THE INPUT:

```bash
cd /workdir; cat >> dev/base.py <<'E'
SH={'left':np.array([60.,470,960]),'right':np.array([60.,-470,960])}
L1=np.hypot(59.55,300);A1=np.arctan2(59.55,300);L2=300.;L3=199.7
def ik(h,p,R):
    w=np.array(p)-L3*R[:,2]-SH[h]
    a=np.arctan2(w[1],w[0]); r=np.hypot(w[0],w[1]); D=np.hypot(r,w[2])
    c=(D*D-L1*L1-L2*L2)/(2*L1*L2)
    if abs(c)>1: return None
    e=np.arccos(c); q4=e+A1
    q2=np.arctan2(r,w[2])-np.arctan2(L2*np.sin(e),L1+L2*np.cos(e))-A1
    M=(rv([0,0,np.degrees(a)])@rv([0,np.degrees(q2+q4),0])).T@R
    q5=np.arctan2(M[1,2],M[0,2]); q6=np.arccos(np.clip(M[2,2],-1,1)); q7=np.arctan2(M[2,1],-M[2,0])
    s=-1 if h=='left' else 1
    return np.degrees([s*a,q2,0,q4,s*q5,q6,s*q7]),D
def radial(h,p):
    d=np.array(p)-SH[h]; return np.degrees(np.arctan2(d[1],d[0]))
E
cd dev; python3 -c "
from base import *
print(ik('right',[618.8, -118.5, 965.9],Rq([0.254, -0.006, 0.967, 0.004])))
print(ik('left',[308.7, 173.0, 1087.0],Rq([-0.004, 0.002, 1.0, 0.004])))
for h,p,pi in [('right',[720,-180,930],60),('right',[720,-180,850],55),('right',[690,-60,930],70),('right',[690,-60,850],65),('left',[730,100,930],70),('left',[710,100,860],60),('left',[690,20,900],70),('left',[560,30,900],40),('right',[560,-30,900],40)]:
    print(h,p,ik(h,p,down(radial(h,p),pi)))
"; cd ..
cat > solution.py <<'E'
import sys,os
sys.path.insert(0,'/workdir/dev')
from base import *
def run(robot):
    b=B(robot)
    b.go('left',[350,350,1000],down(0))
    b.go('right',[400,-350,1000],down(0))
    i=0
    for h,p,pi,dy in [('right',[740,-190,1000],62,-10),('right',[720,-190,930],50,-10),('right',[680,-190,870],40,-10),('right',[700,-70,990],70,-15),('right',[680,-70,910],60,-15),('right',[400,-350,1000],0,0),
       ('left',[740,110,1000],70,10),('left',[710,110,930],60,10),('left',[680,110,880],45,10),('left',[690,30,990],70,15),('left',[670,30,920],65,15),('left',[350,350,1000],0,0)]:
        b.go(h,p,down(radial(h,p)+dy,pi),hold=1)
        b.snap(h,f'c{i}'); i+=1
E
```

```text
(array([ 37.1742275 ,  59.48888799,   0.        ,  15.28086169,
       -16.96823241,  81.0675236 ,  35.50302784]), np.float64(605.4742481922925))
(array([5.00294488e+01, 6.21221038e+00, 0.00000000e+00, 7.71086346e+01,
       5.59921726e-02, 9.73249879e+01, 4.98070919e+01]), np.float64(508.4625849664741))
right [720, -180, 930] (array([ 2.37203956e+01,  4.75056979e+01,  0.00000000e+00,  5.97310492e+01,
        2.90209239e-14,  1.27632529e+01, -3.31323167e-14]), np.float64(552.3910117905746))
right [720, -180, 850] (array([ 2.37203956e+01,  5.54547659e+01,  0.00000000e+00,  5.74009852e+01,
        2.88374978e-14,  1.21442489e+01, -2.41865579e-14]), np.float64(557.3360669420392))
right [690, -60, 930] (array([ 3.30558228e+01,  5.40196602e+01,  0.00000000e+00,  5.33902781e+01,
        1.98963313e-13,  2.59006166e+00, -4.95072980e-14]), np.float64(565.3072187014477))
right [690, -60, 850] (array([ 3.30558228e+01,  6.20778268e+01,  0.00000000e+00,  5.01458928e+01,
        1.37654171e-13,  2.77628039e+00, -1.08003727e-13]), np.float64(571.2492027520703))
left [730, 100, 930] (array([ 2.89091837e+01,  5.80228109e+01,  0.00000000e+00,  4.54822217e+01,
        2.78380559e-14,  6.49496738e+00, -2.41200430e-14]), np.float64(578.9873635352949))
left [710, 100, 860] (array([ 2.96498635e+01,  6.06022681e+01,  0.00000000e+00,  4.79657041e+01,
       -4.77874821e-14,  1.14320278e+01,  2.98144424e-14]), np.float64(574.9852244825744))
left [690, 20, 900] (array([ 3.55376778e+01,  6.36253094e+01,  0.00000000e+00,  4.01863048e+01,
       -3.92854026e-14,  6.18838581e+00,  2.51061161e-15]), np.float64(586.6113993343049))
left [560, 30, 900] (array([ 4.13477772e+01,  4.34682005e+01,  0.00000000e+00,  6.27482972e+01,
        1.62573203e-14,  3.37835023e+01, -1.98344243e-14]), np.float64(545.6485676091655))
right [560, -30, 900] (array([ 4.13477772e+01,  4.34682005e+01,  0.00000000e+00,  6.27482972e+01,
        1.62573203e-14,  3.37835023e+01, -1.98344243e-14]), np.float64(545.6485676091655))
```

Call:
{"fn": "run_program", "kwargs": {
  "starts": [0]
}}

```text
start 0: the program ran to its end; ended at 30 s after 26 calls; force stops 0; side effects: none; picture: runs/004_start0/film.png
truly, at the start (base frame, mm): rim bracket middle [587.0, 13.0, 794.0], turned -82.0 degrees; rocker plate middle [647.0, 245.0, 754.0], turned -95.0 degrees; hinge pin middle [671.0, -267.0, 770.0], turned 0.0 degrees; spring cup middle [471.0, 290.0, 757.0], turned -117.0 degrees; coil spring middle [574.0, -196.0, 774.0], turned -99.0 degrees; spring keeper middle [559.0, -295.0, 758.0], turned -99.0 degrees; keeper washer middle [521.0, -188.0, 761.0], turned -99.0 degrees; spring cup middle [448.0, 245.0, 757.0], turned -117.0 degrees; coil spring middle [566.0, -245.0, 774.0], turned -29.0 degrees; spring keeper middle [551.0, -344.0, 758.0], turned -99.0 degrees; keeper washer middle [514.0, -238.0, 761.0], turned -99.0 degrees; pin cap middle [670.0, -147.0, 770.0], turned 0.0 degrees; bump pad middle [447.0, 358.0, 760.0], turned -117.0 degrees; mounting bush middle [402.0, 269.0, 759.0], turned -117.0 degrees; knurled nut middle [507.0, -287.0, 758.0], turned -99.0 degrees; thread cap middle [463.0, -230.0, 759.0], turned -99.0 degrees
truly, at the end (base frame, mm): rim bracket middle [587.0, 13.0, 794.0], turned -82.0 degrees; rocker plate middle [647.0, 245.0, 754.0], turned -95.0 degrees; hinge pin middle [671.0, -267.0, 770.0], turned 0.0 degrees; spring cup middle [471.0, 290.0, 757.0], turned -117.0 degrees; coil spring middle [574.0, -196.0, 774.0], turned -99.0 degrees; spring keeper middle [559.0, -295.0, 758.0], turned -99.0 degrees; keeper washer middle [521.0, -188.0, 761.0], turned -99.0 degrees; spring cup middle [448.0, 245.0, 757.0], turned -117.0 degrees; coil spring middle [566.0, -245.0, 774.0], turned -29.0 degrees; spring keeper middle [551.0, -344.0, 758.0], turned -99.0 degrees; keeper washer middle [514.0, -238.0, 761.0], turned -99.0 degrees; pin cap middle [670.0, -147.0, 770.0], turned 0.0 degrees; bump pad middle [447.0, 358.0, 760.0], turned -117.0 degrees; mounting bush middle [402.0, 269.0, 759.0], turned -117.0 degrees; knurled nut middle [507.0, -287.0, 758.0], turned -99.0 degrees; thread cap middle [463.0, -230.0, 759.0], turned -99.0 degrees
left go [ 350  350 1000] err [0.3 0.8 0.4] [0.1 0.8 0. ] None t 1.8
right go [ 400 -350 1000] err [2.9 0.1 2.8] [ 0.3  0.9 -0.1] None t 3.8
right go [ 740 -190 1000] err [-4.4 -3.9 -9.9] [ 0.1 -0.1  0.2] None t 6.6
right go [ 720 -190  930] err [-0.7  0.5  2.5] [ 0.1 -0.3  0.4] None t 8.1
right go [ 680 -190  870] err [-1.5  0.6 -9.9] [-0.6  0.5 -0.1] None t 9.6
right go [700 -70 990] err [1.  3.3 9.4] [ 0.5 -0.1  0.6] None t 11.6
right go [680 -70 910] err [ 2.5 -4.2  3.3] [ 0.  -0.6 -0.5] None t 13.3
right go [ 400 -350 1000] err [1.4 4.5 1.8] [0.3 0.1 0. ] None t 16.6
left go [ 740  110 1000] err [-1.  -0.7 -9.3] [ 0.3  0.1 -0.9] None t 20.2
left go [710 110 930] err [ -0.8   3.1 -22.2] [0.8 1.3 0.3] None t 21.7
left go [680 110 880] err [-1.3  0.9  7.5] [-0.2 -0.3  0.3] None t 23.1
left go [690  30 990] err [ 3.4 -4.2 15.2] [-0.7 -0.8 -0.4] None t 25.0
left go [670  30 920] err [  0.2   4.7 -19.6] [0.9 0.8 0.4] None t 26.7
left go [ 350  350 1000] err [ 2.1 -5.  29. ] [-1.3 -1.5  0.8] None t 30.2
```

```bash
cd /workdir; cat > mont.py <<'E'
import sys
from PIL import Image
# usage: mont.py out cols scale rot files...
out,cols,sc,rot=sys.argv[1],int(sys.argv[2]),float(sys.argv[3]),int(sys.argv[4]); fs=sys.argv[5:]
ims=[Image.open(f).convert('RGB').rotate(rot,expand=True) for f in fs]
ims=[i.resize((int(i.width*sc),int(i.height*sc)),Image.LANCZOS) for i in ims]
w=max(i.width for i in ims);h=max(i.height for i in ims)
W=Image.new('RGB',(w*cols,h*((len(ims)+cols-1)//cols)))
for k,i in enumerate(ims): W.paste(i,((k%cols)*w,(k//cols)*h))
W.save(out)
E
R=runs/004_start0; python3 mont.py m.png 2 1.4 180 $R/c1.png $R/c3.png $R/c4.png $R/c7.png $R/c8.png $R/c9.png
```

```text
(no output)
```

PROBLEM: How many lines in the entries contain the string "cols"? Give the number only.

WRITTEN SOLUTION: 4